Bottom line: it is plausible a Sony handheld could run adapted PS4 or simplified PS5 versions, but only with developer support, patched builds or a fairly sophisticated compatibility layer. It is not realistic to expect full PS5 binaries to run out of the box on a much weaker handheld without tradeoffs or deliberate business decisions.
Cheers
Kids are not interested in having a box that requires a TV, they want something that can be immediately accessible.
All this horsepower for what, grass physics? Like a your casual gamer even cares, lower the res, cut the grass. Bam now it runs on much lower specs
Honestly, if it can just play the whole PS4 library, I'm in. So many incredible games.
The way I see it is the low power mode is the back compat mode and isn't ideal but will get the job done. The device will primarily be a PS6 handheld because it will have access to all the generational features that enable scaling in a more elegant fashion. PSSR2, texture compression etc. They will be able to scale off 640P (or lower) vs 1080/1440P for the PS6. The key will lie in not skimping on memory.
I also think people are underestimating how much the ML hardware will be leveraged in the next generation vs this one. People get tunnel vision over upscaling without appreciating that is the tip of the iceberg. They have talked about GPU compression as a bandwidth multiplier, but there are specific ML patents around texture reconstruction that in essence take full fat textures out of the game install and instead abstract them into something analogous to a vector descriptor for ML reconstruction in real time.
Its this type of generational refactoring that is going to allow something like a PS6 handheld to perform better than what we are currently seeing in handhelds. They lack the efficiency multipliers. Mind you the tech isn't going to be adopted widely immediately, so the handheld might actually not show its true potential for a few years! Well unless 1st party titles showcase the potential deliberately.
If people doubt I just point to Mark Cerny saying even they don't know all the ways the hardware will be leveraged yet by devs. (something along those lines anyway).
In this new world of 'forever' generation I wonder how many system DF will have to test in its reviews :
That's 22 systems, how the heck is DF going to cope?
(semi serious question, of course an answer is to only review the most popular systems, but there is really a massive fragmentation looming)
If performance per Watt doubles over the next 2 years, which I doubt, Than at the expected 15W tdp you're looking at MSI Claw 8 level (37W max) performance. That's very nice performance today but I honestly don't see it running even 1:1 PS5 level games.
I’m still bitter about Sony fumbling the Vita, but glad to see they’re re entering the space. With the state of handheld gaming, I think I’ll just wait to get a steam deck 2, where I can play Sony exclusives on the go without being locked into the restrictions of the ps ecosystem.
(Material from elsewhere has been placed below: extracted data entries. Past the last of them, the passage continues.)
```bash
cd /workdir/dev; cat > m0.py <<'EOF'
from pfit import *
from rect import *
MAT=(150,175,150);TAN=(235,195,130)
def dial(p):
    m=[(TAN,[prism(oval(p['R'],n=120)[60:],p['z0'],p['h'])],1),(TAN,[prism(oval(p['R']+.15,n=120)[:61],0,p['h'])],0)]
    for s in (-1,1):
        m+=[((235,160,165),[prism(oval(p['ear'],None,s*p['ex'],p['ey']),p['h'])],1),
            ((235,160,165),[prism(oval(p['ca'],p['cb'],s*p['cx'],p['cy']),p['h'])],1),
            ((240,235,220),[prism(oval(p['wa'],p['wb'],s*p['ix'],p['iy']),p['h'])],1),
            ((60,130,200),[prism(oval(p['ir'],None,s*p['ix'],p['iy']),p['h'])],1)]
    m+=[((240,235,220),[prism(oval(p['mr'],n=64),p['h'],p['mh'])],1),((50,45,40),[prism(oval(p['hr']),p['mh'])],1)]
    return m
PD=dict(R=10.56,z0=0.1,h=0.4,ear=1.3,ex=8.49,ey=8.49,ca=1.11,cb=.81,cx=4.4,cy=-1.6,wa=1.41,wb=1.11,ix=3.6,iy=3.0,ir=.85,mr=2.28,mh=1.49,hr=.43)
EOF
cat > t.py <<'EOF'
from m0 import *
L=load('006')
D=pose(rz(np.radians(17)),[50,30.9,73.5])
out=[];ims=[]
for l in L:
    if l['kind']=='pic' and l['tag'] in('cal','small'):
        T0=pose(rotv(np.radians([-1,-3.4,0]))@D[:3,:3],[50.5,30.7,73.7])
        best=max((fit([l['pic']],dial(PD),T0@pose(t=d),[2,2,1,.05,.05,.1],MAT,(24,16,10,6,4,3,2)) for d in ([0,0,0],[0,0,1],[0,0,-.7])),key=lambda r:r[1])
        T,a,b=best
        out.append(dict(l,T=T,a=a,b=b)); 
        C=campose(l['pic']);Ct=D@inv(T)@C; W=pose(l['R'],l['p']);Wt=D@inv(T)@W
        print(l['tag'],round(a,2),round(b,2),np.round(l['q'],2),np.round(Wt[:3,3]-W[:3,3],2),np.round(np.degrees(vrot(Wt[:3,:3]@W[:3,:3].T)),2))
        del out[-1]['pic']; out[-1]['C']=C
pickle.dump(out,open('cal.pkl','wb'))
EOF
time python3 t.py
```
In theory, yes, PlayStation could do it, but if it means losing money, they won’t. They were the first to charge for updates and to sell simple remakes at the price of a full original game. So based on that, don’t get your hopes up too much.
"Just recently, the firm revealed that it is by far the most popular Remote Play hardware used by PlayStation gamers.” Lol, well of course—it’s the only dedicated device that does remote play.... . This sentence makes no sense at all. A little critical thinking, please!
I'd love it if they could revive PSP and PS Vita support. Especially the latter was already in the digital era, it would be cool if you could play your owned games.